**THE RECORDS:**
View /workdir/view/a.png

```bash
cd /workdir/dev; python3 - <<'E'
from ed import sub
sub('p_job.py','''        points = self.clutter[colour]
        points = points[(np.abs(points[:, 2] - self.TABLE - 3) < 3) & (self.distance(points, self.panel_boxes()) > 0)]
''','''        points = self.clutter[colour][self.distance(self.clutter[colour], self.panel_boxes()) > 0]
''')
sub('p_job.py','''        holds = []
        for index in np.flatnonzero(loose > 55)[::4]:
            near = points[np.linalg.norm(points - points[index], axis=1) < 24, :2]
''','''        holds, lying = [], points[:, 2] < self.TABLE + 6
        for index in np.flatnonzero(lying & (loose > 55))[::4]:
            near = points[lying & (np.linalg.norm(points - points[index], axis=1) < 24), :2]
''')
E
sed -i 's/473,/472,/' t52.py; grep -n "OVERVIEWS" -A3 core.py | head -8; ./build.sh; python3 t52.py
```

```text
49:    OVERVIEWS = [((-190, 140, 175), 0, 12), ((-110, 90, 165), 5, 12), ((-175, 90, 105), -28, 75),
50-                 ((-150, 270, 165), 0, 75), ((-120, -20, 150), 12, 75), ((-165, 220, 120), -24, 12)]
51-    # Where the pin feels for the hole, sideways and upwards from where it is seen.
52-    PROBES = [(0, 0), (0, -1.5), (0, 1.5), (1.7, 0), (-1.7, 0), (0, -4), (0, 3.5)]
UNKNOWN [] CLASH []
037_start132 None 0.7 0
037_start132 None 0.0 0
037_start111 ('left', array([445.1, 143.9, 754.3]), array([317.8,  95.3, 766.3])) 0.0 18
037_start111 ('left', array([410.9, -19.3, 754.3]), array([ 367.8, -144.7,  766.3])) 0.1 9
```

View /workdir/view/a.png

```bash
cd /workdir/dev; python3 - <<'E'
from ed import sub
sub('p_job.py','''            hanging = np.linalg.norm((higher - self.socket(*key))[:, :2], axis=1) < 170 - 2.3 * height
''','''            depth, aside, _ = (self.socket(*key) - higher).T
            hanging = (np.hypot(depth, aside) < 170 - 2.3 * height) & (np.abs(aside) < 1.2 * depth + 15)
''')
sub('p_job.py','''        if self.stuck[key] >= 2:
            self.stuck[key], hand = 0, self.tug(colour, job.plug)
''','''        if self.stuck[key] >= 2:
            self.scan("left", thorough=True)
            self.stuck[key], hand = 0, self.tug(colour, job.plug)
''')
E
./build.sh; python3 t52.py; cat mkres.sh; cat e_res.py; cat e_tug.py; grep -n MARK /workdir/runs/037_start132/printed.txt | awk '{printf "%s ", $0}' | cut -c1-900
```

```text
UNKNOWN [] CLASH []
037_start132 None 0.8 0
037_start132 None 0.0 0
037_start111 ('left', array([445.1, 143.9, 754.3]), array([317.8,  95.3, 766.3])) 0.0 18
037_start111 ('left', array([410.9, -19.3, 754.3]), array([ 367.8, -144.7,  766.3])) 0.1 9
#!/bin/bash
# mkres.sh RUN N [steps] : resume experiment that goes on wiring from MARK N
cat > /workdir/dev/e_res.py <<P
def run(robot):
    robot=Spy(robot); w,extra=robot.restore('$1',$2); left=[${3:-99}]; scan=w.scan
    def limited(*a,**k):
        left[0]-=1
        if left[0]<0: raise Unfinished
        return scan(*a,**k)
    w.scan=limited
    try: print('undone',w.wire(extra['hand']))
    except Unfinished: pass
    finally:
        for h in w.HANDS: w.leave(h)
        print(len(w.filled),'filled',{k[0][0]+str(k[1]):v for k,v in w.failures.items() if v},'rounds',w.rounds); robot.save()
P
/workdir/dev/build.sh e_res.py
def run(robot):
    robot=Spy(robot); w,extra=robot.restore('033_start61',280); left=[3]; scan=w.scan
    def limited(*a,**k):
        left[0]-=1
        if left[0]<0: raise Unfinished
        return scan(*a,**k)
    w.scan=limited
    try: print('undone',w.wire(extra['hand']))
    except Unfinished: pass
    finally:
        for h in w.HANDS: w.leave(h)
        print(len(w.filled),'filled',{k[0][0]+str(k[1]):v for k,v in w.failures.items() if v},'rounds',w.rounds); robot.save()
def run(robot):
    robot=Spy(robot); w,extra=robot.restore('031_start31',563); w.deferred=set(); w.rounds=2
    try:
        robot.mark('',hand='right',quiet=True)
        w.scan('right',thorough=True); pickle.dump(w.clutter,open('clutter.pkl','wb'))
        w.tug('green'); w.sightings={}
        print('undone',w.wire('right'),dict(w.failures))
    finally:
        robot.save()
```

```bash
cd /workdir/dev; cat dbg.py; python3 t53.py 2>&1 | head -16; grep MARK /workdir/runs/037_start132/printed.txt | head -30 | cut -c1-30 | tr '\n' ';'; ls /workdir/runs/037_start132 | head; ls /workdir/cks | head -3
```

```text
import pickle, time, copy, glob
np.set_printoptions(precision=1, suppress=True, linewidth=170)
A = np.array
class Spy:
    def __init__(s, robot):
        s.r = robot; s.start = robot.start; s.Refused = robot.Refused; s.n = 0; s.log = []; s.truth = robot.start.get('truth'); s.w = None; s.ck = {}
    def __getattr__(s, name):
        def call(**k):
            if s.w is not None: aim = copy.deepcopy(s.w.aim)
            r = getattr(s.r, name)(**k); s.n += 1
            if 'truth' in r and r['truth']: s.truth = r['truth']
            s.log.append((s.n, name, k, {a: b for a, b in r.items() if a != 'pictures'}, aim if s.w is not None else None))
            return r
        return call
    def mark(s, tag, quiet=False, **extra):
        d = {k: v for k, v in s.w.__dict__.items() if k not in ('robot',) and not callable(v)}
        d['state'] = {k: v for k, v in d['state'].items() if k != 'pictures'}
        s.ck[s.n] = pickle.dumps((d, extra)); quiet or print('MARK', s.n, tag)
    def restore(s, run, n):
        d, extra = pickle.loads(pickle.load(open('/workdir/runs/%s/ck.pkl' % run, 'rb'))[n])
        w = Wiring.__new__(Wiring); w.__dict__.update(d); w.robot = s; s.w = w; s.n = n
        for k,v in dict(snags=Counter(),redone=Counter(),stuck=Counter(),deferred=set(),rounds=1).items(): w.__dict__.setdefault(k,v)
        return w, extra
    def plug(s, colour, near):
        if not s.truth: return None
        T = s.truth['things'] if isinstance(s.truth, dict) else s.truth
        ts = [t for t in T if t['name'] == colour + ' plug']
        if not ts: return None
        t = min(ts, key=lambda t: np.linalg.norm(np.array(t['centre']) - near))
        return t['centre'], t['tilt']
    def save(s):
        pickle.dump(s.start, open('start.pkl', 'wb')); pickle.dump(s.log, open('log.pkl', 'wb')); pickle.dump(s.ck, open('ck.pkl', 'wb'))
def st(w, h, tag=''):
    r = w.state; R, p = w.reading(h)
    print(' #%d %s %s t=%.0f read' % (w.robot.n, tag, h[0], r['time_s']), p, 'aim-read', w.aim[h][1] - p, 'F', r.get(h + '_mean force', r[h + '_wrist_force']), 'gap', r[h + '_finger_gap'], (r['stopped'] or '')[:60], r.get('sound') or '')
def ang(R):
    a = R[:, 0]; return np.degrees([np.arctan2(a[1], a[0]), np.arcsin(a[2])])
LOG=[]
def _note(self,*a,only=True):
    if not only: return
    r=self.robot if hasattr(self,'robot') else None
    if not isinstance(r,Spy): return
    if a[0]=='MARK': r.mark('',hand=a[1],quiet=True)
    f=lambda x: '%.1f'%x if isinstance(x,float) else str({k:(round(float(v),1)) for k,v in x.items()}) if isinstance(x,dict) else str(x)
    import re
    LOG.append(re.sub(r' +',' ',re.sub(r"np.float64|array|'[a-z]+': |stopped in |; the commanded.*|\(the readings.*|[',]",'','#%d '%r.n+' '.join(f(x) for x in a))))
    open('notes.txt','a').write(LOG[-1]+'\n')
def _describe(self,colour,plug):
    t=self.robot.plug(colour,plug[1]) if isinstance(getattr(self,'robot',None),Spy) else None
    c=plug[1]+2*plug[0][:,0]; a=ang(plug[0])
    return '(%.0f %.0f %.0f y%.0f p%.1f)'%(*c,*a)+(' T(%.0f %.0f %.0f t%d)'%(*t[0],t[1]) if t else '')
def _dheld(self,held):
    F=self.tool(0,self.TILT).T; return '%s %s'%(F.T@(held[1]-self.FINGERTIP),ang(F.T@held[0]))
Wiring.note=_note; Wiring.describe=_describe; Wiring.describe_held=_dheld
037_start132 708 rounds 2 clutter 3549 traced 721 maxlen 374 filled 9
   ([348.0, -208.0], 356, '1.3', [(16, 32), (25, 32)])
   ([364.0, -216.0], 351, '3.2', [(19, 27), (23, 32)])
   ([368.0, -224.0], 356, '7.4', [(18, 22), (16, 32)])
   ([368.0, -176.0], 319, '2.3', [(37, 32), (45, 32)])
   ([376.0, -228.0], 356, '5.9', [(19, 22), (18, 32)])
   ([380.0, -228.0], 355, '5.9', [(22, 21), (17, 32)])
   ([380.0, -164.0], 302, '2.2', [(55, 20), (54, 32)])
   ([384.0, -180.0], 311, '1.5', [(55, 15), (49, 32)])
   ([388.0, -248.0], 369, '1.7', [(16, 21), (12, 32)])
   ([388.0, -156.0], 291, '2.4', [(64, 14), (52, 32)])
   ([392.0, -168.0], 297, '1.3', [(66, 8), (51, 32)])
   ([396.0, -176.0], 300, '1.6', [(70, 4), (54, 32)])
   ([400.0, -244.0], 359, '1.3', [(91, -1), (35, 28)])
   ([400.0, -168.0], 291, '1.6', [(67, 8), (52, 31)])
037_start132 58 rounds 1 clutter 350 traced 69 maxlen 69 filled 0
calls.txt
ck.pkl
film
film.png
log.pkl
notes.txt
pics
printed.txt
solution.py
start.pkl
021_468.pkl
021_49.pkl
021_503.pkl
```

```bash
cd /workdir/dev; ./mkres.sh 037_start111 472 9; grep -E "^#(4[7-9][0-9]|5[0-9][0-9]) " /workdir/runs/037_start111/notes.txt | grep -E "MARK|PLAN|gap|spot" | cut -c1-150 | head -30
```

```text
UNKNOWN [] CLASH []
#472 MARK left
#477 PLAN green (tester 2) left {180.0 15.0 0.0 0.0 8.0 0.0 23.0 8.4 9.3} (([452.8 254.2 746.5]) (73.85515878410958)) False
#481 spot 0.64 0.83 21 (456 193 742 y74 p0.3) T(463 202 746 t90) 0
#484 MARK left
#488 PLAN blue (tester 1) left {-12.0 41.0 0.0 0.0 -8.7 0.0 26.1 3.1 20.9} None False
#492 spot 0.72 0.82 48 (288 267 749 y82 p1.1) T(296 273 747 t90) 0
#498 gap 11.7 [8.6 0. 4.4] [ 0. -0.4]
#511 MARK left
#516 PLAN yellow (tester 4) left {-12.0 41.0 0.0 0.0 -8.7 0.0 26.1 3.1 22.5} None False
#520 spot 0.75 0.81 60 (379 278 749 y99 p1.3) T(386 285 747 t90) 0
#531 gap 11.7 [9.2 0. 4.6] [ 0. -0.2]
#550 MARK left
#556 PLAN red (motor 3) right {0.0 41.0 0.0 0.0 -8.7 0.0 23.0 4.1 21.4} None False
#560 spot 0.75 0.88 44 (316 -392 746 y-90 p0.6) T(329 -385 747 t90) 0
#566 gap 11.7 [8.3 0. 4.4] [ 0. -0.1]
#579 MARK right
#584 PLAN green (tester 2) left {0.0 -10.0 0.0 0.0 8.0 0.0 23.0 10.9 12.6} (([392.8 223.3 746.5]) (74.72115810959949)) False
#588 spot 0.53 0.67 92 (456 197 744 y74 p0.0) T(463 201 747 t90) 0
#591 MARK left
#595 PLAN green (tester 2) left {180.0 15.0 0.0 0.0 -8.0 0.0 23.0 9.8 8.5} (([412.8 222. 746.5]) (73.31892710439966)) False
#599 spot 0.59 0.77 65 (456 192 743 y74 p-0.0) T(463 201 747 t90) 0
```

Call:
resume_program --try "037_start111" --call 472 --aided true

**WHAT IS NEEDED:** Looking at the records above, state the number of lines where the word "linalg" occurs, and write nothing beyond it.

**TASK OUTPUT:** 4